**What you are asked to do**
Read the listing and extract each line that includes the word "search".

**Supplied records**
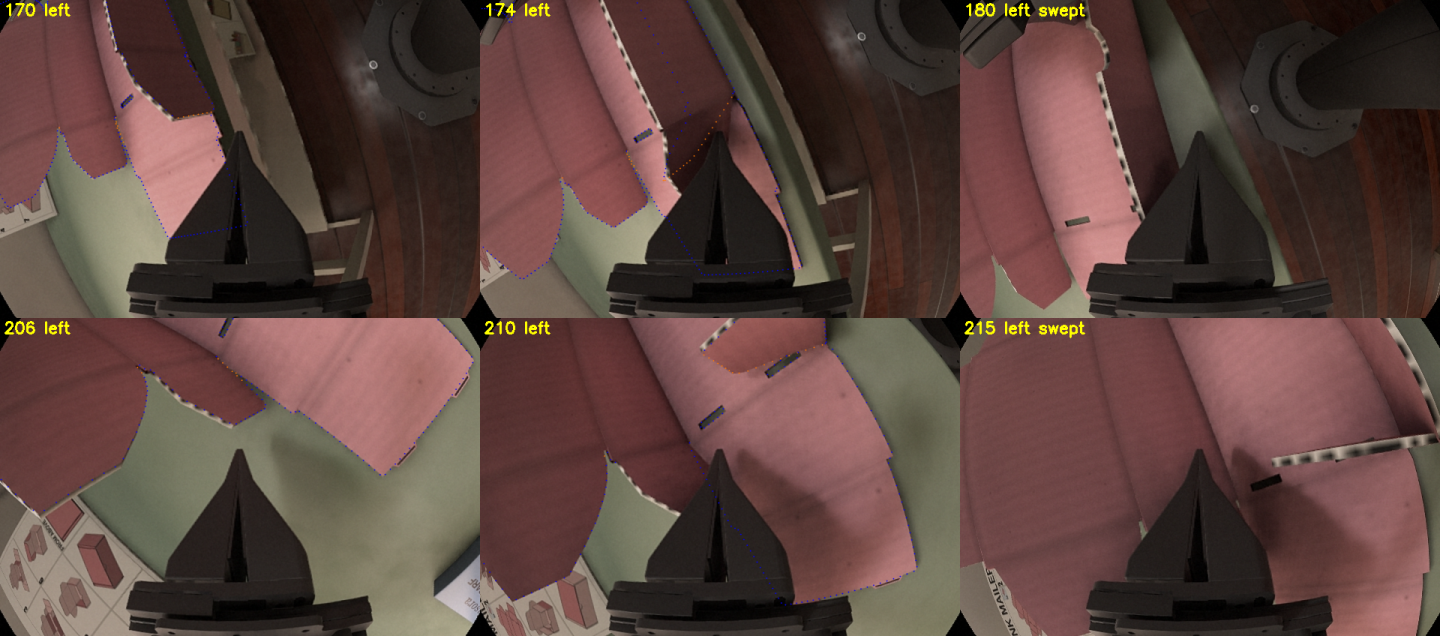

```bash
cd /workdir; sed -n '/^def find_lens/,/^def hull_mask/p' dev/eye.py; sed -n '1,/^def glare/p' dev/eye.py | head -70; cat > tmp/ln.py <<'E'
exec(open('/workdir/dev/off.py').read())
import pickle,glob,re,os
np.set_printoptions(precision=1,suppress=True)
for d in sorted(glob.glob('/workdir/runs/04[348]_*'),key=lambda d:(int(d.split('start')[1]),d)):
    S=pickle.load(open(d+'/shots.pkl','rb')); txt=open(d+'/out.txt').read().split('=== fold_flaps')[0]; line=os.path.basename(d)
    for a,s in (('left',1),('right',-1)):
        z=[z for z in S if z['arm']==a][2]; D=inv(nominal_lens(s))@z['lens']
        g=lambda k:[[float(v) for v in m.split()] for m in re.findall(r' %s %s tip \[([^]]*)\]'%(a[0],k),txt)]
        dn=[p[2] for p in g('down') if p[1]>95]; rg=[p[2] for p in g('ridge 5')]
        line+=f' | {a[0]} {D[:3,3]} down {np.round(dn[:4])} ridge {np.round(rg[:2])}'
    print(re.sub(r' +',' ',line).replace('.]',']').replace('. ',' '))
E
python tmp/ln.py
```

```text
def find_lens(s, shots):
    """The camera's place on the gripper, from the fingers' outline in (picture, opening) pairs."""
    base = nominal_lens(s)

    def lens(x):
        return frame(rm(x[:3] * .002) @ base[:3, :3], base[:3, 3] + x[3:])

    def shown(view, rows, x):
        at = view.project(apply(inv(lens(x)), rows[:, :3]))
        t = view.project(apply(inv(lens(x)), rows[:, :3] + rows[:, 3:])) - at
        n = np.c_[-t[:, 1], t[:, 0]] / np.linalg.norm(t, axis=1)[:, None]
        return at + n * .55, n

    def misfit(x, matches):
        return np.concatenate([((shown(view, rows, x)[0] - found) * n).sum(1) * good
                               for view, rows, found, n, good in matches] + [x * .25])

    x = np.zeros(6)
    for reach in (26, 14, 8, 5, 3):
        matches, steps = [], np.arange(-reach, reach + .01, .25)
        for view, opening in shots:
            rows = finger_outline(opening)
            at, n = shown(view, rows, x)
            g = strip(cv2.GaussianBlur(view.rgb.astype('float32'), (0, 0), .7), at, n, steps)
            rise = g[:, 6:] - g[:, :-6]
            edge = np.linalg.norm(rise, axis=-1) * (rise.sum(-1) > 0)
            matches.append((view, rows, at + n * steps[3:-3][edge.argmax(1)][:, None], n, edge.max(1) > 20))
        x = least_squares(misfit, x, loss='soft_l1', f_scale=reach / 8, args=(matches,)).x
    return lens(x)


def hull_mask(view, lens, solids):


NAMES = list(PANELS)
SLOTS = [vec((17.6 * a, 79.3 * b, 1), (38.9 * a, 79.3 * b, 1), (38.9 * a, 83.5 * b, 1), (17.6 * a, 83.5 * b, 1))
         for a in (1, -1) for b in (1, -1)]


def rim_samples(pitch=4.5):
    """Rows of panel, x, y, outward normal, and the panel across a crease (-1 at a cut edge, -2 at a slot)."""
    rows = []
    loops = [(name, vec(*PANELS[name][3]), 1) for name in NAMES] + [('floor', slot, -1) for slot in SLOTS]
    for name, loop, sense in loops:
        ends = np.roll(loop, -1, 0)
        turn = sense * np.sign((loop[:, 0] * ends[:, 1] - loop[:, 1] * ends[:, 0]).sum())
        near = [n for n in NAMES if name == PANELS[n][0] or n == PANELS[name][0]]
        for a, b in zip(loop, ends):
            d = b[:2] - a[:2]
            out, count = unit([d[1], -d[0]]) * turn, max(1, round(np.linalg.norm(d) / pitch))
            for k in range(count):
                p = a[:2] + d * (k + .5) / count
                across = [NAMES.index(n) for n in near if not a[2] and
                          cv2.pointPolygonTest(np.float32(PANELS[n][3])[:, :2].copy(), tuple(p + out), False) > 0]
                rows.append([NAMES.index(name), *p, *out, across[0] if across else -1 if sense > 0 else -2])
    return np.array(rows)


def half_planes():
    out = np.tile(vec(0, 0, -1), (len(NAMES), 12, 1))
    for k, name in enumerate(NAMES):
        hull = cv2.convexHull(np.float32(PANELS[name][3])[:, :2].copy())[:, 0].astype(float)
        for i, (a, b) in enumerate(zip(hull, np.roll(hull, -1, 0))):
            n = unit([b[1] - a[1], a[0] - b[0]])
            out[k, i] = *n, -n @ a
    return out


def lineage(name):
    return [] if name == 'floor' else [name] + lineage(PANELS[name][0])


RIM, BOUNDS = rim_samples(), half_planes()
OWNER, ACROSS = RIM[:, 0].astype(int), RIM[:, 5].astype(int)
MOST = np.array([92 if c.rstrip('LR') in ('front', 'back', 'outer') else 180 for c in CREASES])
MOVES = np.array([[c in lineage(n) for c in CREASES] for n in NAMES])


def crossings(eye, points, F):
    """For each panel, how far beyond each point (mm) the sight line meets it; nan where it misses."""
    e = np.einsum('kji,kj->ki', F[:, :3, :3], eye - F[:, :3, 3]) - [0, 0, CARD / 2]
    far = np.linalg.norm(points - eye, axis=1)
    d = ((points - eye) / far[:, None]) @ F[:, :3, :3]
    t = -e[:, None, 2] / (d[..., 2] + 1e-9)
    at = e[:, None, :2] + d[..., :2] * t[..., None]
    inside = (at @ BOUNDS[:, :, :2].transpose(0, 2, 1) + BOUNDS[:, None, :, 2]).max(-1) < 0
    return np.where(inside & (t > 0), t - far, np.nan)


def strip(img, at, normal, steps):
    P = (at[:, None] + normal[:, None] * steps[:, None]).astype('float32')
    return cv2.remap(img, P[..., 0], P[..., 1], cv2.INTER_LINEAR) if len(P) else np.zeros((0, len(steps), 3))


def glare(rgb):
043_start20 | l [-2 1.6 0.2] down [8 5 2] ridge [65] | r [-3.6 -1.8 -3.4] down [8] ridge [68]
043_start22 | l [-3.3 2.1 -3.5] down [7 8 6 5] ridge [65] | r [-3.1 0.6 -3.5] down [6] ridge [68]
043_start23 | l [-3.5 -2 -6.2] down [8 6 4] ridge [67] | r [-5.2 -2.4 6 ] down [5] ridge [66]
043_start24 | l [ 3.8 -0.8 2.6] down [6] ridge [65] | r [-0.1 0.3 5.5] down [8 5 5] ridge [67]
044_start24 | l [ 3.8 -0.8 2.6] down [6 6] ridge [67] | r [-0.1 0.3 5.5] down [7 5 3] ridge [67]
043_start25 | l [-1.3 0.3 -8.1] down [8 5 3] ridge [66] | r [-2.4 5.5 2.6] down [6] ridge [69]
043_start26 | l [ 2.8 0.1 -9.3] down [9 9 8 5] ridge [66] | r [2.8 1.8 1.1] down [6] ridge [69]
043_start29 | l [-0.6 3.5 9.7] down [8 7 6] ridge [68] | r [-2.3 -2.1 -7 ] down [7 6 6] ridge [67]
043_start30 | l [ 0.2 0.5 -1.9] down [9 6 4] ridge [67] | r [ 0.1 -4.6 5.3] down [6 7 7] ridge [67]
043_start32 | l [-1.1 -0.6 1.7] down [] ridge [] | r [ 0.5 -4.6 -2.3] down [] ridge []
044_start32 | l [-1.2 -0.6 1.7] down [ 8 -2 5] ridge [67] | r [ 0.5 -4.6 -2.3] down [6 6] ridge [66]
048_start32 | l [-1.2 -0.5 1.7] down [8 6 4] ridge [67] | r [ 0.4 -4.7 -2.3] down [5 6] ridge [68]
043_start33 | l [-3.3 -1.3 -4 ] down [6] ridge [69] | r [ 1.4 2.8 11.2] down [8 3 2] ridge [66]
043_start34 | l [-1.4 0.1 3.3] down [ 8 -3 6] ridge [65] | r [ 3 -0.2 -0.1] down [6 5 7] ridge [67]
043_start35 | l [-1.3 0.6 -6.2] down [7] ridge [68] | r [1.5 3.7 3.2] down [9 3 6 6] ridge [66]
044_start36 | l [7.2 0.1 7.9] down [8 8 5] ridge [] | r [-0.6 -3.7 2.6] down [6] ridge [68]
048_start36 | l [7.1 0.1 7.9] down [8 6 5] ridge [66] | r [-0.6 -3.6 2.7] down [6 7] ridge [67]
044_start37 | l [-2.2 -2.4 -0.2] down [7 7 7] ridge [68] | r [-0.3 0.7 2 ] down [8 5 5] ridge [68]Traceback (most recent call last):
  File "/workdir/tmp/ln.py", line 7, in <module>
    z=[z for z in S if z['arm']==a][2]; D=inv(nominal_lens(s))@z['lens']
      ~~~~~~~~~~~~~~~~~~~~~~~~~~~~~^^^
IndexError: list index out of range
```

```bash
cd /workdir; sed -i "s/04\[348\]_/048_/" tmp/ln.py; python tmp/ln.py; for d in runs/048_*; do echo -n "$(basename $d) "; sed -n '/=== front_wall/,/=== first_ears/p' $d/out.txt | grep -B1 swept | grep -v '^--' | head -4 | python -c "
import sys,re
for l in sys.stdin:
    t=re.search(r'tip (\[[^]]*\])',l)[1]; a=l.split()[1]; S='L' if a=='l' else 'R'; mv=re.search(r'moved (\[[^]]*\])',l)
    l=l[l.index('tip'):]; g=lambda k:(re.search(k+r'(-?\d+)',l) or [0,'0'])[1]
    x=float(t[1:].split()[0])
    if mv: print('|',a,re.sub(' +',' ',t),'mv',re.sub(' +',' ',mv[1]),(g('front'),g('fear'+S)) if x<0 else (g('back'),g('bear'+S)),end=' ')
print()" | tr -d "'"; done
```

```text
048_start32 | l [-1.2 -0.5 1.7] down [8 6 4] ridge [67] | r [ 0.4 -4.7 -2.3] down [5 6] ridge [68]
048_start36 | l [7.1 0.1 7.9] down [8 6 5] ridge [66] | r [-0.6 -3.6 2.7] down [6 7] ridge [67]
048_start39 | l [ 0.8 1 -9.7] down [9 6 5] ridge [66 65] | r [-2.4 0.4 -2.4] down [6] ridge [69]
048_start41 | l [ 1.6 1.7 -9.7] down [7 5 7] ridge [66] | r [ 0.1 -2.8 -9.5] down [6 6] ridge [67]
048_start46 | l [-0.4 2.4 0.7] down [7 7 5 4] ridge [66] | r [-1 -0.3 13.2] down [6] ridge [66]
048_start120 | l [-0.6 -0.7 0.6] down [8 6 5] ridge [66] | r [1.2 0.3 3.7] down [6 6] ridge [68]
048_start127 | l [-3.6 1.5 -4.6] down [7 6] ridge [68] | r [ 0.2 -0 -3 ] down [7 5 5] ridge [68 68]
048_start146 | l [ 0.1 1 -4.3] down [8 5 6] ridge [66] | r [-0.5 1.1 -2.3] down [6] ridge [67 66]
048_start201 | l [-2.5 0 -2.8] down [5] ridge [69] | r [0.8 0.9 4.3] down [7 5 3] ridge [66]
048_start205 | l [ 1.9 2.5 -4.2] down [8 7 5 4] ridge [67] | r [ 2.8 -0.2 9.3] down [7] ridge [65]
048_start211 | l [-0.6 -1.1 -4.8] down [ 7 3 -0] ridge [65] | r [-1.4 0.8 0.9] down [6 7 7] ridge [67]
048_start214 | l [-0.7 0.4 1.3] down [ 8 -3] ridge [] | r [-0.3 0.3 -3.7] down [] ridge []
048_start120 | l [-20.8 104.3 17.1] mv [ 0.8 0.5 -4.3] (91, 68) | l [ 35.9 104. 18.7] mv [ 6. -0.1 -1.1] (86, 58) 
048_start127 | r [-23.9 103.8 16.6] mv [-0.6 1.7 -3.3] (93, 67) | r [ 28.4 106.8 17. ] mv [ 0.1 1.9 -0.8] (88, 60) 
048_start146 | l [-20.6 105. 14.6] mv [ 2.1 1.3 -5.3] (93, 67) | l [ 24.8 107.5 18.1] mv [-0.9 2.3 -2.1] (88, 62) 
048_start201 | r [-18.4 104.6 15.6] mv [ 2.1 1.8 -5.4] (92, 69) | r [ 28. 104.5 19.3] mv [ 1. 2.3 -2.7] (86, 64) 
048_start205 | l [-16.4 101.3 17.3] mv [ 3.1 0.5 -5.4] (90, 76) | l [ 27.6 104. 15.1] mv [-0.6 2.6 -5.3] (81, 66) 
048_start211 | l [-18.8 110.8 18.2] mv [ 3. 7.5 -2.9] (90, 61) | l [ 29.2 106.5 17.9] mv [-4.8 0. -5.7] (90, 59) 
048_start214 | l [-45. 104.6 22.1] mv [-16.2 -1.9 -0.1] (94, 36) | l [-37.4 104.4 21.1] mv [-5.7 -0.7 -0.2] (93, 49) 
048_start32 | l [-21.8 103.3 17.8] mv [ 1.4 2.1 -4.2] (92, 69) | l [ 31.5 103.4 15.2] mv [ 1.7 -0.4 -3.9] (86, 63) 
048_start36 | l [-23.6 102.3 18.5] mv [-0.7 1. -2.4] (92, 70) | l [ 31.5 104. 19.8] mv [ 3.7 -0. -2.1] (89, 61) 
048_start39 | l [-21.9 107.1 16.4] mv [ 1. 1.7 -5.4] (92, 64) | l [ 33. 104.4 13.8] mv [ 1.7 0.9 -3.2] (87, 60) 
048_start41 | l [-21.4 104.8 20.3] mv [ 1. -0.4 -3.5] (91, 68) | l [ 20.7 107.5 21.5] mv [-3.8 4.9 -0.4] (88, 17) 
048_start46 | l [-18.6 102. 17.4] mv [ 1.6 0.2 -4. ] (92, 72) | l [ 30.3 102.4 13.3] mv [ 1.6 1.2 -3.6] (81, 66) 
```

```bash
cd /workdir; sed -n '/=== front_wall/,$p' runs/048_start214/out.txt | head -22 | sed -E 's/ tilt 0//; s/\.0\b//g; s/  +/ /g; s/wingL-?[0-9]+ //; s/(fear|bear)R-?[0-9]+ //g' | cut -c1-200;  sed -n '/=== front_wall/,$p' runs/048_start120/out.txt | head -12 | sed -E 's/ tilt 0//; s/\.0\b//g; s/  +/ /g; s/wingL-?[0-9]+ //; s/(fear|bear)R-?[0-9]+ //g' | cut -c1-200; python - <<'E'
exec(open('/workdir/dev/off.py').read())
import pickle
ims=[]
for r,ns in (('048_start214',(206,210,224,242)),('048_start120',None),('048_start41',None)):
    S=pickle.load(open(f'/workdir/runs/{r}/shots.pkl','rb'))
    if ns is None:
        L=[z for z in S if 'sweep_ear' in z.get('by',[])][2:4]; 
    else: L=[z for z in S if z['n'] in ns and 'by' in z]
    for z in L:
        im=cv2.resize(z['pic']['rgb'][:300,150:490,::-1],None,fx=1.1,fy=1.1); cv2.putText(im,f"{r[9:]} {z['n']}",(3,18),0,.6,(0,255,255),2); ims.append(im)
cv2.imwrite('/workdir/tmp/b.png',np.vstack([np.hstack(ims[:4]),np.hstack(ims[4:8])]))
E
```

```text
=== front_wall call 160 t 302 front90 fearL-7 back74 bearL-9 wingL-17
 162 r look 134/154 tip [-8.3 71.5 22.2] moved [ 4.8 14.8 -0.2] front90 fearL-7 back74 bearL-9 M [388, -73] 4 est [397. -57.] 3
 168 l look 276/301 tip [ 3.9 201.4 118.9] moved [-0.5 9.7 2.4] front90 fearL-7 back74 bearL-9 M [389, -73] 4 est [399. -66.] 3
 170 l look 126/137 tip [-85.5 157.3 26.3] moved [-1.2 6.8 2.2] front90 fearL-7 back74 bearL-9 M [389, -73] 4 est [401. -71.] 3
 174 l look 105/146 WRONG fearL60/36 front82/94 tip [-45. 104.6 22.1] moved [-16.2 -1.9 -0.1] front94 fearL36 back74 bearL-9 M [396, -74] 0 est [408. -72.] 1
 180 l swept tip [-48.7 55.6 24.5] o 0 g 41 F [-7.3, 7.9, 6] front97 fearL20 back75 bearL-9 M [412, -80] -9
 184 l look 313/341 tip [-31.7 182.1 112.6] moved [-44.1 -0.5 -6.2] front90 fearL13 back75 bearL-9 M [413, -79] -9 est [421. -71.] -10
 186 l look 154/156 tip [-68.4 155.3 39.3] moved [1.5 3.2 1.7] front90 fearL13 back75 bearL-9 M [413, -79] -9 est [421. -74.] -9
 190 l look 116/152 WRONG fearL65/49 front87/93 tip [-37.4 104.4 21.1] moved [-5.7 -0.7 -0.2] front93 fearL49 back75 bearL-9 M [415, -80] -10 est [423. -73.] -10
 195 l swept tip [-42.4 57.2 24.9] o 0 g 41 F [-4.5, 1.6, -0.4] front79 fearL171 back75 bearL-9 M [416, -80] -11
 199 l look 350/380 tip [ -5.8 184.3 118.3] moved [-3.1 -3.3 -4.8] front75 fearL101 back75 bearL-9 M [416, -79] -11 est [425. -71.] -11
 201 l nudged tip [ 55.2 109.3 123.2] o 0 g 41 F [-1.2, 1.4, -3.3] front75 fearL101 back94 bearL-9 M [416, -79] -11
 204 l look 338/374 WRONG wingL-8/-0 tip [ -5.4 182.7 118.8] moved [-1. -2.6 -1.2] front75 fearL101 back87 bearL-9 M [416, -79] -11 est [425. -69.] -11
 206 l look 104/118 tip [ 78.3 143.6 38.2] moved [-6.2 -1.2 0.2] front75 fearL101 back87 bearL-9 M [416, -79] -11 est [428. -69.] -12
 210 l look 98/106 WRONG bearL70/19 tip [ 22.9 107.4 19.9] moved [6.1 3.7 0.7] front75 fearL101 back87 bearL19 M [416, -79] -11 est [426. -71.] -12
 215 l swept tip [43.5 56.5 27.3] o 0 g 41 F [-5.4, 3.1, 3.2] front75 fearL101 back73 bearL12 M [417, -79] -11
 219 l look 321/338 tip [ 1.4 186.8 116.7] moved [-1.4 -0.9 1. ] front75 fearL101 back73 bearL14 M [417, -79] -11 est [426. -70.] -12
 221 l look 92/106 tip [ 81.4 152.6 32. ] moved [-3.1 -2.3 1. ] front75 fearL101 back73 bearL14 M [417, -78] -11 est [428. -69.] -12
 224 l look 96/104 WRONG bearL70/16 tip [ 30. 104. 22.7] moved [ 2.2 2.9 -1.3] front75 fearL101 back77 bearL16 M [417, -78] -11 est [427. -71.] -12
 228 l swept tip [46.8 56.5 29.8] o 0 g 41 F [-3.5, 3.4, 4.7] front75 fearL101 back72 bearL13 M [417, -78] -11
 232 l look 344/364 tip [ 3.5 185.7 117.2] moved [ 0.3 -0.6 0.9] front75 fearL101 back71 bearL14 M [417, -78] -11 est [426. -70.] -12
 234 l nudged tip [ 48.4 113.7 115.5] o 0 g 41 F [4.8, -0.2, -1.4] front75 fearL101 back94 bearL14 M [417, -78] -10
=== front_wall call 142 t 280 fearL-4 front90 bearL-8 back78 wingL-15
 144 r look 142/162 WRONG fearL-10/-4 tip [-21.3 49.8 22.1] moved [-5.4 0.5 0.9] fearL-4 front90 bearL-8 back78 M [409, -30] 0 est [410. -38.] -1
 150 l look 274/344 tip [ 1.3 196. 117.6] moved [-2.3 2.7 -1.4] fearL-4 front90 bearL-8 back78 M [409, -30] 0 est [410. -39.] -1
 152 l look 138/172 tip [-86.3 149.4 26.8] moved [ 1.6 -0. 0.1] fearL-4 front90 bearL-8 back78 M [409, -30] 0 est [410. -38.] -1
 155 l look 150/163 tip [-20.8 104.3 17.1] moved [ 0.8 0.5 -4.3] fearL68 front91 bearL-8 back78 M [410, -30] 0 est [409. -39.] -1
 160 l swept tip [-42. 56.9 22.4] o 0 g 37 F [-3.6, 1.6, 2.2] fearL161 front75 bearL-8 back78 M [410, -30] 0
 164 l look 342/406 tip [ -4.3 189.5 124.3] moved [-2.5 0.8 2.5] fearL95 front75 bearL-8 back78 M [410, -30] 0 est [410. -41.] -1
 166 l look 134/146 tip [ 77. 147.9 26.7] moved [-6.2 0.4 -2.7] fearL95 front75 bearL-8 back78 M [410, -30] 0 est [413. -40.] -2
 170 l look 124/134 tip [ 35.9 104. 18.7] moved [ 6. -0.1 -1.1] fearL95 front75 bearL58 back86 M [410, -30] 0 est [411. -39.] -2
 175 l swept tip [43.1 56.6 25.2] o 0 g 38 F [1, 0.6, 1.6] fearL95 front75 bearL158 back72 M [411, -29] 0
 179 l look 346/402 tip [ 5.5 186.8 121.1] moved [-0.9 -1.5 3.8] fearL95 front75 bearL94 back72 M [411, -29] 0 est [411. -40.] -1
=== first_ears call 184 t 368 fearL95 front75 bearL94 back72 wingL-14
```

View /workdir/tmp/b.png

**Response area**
    t=re.search(r'tip (\[[^]]*\])',l)[1]; a=l.split()[1]; S='L' if a=='l' else 'R'; mv=re.search(r'moved (\[[^]]*\])',l)
    l=l[l.index('tip'):]; g=lambda k:(re.search(k+r'(-?\d+)',l) or [0,'0'])[1]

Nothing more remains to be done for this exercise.